The case was eventually appealed to the Michigan Supreme Court, which remanded it back to the Court of Appeals for disposition. The Court of Appeals concluded in a Jan. 31 published opinion that the parties could not waive the trial court’s equitable discretion under MCL 552.23(1) and MCL 552.401. It vacated the trial court’s orders and remanded the case back to the trial court for further proceedings.
The parties agree
Counsel for both the plaintiff/appellee and defendant/appellant agree that the decision in this case was determined by the court’s interpretation of MCL 552.23(1) and MCL 552.401, specifically, the impact of the Legislature’s use of the word “shall” versus its use of the work “must.” However, that is where the meeting of the minds ends.
Plaintiff’s point of view
“The court missed an opportunity to apply the must vs. shall analysis,” stated James N. McNally, attorney for the plaintiff/appellee.
“The most common statutory interpretation tasked to the court is determining the Legislature’s intent through the use of those two words,” McNally continued, “whether the Legislature intended something to be mandatory or optional.”
McNally is a former staff attorney at the Michigan Court of Appeals and Michigan Supreme Court. He specializes in appeals and research, and practices in both the Court of Appeals and the Michigan Supreme Court.
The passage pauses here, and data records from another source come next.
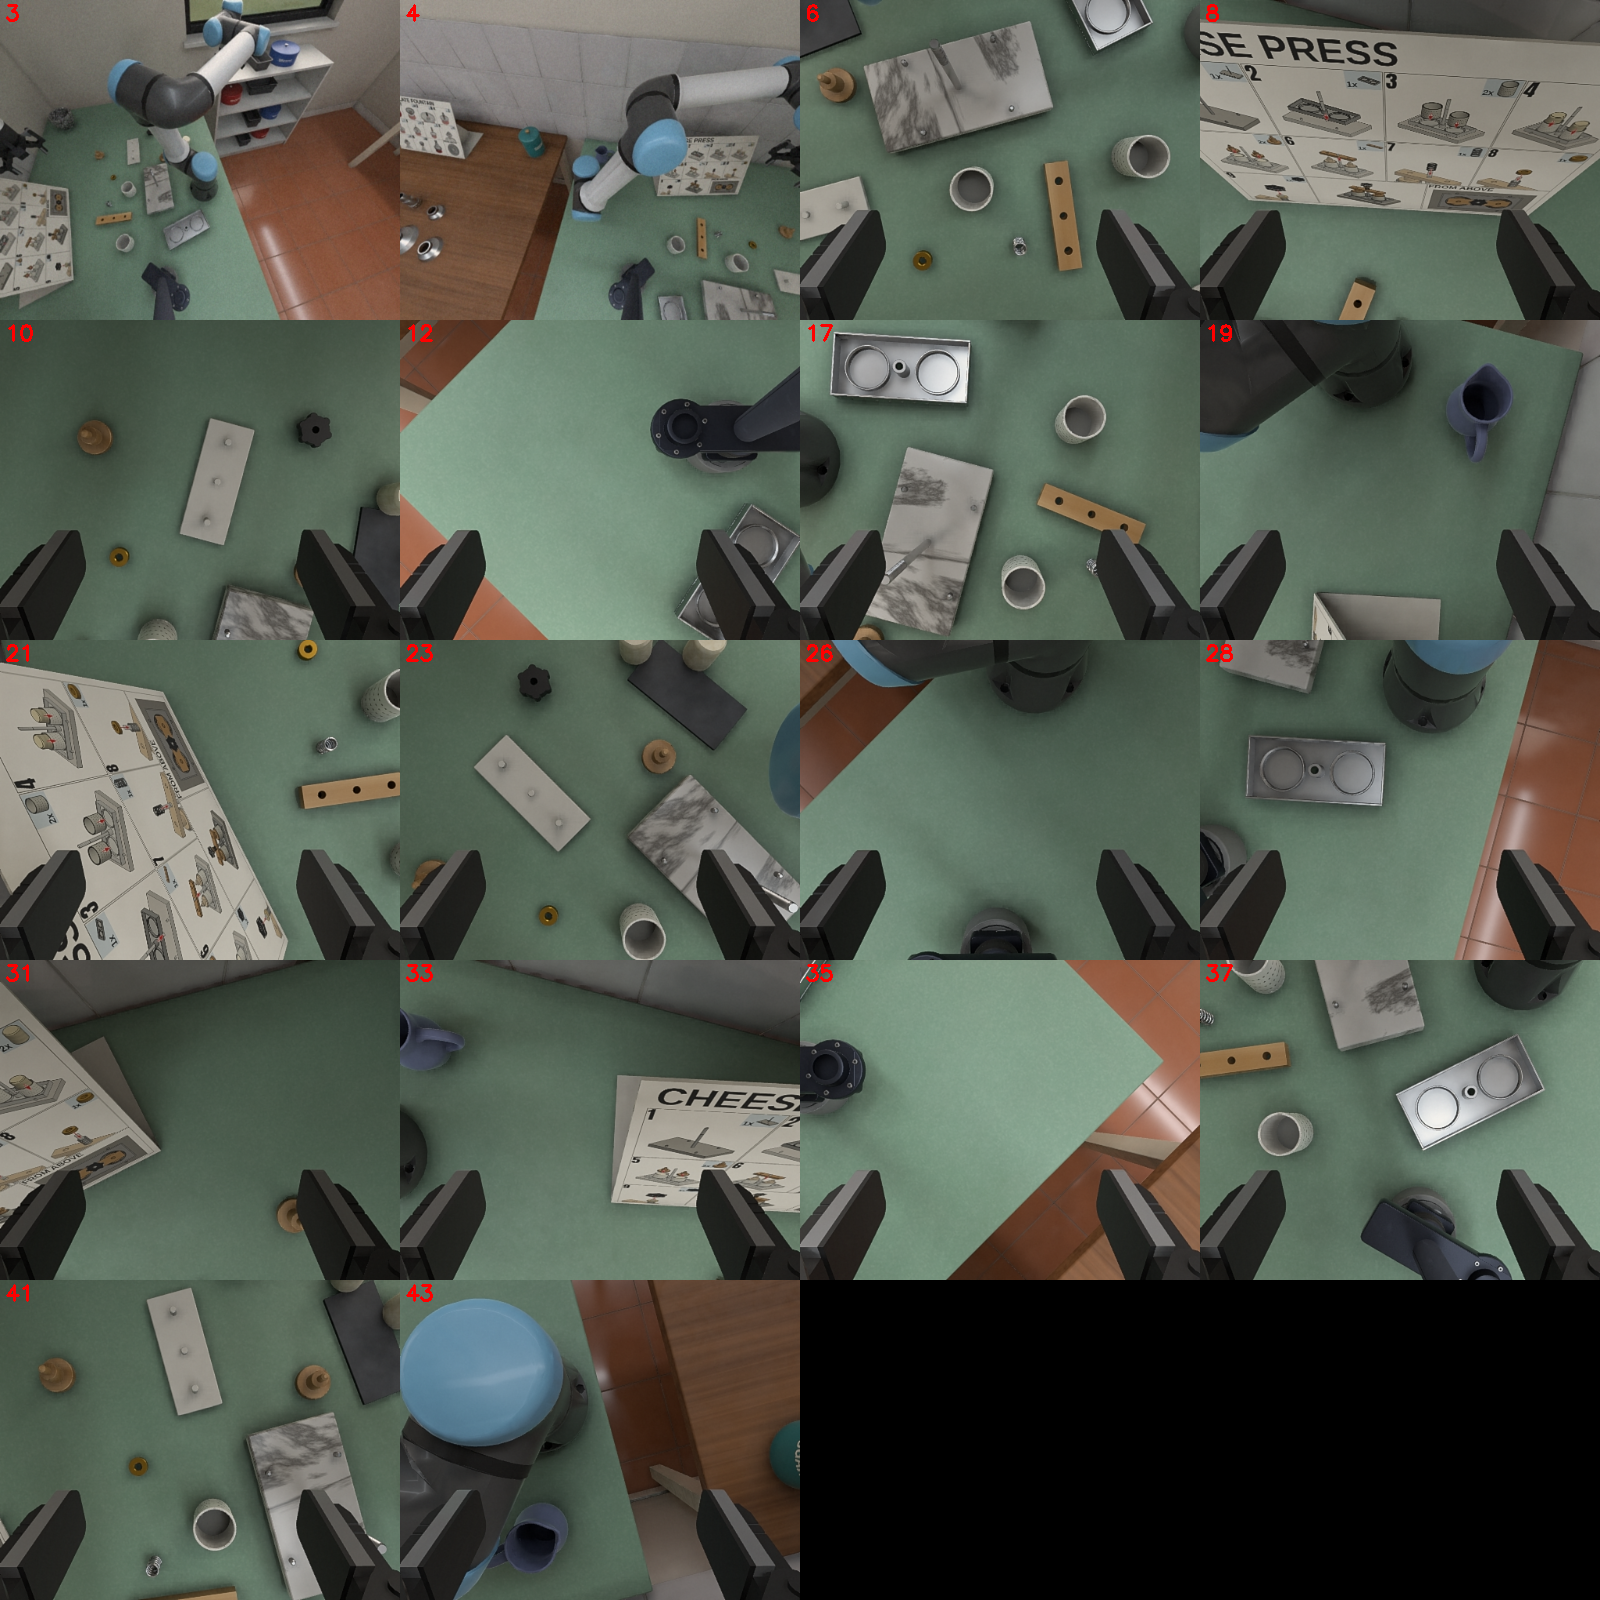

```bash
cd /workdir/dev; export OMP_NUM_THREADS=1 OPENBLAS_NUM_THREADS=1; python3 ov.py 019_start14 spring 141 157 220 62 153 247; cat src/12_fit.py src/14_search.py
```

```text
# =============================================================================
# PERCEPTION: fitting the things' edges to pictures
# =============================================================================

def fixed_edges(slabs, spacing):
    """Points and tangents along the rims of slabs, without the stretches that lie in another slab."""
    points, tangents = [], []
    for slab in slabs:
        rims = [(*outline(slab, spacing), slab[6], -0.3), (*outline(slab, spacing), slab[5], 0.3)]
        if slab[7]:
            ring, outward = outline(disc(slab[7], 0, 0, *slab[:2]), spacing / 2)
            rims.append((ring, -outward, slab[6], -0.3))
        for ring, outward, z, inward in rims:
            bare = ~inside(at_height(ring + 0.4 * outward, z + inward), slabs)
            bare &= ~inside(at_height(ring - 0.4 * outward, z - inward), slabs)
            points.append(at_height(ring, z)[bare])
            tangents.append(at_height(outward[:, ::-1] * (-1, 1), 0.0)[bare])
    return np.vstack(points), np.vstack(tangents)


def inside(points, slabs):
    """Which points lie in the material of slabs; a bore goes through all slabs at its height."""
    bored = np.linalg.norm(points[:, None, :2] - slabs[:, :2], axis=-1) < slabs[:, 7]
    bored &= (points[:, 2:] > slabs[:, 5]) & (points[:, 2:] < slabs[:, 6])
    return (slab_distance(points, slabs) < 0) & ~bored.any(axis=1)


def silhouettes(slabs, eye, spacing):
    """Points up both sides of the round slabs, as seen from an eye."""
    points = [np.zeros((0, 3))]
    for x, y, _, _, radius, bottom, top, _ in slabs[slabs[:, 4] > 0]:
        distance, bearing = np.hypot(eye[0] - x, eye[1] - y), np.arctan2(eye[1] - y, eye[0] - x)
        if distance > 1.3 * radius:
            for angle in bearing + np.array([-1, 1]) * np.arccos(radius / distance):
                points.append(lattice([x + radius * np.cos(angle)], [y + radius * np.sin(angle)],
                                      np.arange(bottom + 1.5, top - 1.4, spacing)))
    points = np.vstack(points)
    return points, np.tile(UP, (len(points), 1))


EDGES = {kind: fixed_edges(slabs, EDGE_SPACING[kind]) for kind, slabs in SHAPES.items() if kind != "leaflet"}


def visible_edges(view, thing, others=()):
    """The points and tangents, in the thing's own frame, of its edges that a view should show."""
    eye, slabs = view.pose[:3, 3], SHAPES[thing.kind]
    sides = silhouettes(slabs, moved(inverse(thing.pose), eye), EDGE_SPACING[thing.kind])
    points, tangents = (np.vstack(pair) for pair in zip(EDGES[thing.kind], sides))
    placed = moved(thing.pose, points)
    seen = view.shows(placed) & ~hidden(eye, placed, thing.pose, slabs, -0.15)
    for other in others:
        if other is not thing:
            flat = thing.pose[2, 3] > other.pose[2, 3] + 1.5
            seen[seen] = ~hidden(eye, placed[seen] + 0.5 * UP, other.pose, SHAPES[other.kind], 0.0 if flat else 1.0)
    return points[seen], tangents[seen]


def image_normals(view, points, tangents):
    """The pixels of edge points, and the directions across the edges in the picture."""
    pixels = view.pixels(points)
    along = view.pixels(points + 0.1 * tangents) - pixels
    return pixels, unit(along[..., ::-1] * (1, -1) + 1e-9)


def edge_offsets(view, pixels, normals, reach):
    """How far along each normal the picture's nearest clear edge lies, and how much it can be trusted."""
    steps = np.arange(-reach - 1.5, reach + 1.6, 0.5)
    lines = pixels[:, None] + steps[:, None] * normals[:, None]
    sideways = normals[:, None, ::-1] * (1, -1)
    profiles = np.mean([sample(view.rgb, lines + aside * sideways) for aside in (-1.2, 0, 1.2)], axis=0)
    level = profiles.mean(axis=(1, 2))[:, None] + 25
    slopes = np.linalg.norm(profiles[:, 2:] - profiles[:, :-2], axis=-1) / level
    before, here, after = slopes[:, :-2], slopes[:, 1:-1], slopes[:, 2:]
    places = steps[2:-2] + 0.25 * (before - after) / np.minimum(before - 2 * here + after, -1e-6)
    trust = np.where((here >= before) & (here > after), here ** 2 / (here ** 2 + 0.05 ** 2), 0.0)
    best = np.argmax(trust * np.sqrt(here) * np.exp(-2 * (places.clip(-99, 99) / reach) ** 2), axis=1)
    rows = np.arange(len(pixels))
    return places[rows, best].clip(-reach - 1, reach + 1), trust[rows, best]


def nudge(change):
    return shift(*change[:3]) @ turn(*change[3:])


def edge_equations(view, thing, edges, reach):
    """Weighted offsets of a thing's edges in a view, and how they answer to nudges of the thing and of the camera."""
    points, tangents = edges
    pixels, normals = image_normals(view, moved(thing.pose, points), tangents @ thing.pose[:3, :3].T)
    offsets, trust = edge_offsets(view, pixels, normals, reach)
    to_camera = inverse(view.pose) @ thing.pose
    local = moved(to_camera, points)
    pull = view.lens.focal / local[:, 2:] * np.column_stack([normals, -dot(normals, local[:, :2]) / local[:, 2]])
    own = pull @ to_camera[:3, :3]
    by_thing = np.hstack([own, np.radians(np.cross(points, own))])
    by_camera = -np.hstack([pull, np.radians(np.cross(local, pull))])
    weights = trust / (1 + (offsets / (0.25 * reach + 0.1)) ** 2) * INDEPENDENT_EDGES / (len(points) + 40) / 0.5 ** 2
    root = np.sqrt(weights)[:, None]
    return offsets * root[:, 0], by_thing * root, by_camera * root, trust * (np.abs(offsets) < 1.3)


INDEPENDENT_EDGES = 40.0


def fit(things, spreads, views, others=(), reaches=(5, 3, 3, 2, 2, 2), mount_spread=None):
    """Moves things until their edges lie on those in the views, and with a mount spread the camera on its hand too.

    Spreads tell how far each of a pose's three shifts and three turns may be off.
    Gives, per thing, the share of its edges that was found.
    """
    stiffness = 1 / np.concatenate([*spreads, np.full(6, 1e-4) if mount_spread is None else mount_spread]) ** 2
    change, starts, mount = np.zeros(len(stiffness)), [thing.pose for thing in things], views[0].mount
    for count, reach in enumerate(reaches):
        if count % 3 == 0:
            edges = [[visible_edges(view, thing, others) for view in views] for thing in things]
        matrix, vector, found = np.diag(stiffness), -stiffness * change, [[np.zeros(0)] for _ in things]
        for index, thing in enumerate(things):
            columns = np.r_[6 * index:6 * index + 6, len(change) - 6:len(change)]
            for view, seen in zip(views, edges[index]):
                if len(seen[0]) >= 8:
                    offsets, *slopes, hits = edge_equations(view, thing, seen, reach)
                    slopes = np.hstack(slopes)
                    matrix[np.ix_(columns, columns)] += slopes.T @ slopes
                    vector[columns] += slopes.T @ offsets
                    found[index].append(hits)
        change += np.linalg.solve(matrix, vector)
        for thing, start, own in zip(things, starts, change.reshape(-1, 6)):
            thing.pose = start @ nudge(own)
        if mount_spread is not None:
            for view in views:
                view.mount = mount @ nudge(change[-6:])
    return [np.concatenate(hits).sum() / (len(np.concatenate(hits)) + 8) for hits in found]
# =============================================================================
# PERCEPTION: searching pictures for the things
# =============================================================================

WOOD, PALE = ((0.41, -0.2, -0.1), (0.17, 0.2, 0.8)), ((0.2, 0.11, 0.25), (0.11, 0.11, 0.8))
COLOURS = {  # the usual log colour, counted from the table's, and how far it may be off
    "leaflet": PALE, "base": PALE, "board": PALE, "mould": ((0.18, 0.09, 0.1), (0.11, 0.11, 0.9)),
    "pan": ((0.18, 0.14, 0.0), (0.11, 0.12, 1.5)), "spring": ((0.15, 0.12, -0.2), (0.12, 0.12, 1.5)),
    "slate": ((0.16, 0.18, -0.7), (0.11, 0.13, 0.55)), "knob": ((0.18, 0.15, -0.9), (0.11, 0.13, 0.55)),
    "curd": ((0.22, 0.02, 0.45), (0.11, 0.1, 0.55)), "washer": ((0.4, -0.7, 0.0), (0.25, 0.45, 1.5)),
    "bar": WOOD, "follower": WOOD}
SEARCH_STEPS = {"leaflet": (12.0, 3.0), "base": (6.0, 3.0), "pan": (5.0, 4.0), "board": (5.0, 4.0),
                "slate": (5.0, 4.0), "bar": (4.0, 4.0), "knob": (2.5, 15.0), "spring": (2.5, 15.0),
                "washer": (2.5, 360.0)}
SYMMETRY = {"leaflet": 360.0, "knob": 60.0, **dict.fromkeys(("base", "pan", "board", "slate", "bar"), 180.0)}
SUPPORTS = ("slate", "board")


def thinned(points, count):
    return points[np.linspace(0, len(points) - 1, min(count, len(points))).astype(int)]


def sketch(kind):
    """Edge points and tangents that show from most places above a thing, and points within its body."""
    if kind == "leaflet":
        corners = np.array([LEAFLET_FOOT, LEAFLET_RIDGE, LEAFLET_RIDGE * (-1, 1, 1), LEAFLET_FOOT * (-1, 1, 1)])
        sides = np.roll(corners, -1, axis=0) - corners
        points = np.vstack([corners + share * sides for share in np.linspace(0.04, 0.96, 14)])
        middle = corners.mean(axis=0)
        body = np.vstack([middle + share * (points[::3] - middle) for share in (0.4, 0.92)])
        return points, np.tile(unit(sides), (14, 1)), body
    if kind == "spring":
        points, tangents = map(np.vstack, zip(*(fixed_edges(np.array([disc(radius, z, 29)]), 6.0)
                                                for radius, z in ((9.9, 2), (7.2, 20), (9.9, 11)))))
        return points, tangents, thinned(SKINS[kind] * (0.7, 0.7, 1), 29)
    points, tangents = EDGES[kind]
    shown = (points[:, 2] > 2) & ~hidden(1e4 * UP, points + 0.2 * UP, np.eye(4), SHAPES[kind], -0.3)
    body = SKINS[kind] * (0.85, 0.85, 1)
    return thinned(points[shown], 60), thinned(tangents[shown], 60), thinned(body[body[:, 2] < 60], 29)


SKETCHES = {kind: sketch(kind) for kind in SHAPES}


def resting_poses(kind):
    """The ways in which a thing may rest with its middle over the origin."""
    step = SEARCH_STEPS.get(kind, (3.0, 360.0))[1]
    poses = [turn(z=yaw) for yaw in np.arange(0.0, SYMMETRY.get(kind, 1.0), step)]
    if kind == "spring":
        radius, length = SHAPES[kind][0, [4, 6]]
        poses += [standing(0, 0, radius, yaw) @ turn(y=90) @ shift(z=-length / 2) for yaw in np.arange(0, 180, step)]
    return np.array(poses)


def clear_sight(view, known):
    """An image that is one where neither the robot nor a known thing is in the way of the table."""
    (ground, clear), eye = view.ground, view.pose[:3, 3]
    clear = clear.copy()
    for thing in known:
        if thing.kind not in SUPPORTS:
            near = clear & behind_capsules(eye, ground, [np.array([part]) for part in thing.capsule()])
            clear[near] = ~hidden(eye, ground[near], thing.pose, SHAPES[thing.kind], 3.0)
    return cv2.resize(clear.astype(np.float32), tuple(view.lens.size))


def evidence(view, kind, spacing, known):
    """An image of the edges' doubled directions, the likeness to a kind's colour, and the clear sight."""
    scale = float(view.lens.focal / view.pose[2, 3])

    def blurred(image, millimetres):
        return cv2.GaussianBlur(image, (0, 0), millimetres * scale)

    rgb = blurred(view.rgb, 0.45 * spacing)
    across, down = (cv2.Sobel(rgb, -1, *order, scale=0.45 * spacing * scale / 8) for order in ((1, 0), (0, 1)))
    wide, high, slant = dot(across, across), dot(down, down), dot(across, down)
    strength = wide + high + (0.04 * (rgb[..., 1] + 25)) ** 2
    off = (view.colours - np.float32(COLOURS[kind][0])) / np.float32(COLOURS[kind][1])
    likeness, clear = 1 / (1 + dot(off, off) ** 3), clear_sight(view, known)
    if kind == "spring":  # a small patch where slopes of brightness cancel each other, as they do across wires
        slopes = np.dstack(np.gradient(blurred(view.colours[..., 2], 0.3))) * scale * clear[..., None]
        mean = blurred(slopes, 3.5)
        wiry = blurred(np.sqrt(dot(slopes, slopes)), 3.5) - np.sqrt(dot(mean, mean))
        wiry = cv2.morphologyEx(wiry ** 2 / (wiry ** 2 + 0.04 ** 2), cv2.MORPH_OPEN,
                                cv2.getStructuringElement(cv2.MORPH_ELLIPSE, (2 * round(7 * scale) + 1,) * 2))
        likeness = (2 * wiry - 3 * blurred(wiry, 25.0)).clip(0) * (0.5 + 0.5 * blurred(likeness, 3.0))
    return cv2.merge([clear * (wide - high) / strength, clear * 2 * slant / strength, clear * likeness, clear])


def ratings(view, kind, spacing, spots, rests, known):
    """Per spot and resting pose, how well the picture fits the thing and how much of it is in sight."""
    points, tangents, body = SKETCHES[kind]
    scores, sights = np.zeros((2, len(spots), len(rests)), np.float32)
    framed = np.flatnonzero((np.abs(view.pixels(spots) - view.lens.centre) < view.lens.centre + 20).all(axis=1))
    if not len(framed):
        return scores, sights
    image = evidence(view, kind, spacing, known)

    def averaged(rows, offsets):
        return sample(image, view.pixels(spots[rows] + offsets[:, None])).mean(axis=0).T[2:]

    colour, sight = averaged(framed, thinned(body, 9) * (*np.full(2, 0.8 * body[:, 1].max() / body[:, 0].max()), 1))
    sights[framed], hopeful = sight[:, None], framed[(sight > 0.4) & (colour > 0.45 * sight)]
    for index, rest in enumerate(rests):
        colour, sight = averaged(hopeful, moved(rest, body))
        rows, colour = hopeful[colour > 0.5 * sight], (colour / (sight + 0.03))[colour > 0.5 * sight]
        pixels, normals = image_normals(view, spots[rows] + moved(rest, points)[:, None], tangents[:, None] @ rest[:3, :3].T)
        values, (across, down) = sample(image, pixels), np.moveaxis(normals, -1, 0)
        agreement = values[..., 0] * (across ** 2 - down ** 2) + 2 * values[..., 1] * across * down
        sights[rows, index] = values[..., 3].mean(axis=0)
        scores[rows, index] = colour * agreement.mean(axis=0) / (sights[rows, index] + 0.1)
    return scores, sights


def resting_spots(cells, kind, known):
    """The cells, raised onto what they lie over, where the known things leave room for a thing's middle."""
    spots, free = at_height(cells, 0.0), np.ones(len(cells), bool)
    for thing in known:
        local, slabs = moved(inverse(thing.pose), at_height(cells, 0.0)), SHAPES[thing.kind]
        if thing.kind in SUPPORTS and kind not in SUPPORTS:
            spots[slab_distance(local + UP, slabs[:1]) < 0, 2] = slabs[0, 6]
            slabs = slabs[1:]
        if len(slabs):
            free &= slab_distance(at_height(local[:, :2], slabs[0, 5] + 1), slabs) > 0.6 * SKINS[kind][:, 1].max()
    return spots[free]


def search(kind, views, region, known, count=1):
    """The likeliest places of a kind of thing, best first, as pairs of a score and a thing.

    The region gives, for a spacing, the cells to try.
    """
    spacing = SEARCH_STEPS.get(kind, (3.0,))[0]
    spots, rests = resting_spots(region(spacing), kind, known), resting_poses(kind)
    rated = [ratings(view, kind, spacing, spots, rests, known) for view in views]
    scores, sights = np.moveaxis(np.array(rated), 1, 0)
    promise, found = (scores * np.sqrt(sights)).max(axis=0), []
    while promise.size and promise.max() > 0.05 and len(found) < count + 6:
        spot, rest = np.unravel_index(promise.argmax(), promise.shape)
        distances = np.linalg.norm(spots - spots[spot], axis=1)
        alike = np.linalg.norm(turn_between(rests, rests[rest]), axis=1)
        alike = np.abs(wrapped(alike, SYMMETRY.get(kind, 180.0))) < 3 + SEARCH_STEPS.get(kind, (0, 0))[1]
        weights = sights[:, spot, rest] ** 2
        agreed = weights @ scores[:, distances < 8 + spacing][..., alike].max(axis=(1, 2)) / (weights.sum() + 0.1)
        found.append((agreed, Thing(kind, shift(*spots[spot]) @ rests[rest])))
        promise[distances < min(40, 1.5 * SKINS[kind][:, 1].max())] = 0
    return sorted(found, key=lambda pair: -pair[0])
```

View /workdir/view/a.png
His practice is located in Grosse Pointe Farms.
McNally believes that the court focused less on the question of what the parties could do via contract and more on what the court could do. “The court did not take into account the parties’ right to decide the scope of their contract and their ability to make a decision and not have it undone by the court,” he said.
“The parties went into the marriage with an idea that things would happen a certain way in the event of a divorce but the court disregarded that decision,” McNally asserts.
“The court focused on the rights of the parties and the power of the court,” stated Kevin S. Gentry, attorney for defendant/appellant. “This was largely a decision based on statutory language and turned on the court’s inherent power.”
Gentry has been an appellate practitioner for over 18 years. His firm, Gentry Nalley PLLC, is located in Howell and he is also an adjunct professor of legal research and writing at Michigan State University College of Law.
“The agreement was lopsided to the point of being inequitable,” Gentry asserts. “It was written in a way to imply that no marital estate existed after 20 years of marriage. It divested the wife of any part of the marital estate.”
Gentry believes that the prenuptial agreement in this case was not only designed to outline the party’s agreement, but also to frustrate Michigan law.
Gentry added, “Prenuptial agreements are generally upheld by the court except in extreme circumstances.”
“The agreement in this case represented an extreme circumstance because, by its terms, it implied that there was no marital estate.”
A word of advice
“Drafting a prenuptial agreement is like planting a bomb that won’t explode for 10/15/20 years after signing,” McNally asserts.
“Don’t dabble in prenuptial agreements,” McNally warns, “only attorneys that specialize in this area should be drafting these types of agreements.”
McNally added that an attorney should always consult the appropriate experts before drafting an antenuptial agreement.
“When drafting a prenuptial agreement, carefully determine the marital property and anticipate that there will be a marital estate to be divided,” Gentry counsels. “Don’t make your agreement so lopsided that it offends the equitable requirements under law.
“Prenuptial agreements are difficult to write because they require an attorney to forecast the law,” Gentry added.
“Prenuptial agreements require a lot of detail and always remember that the laws may change,” McNally advised.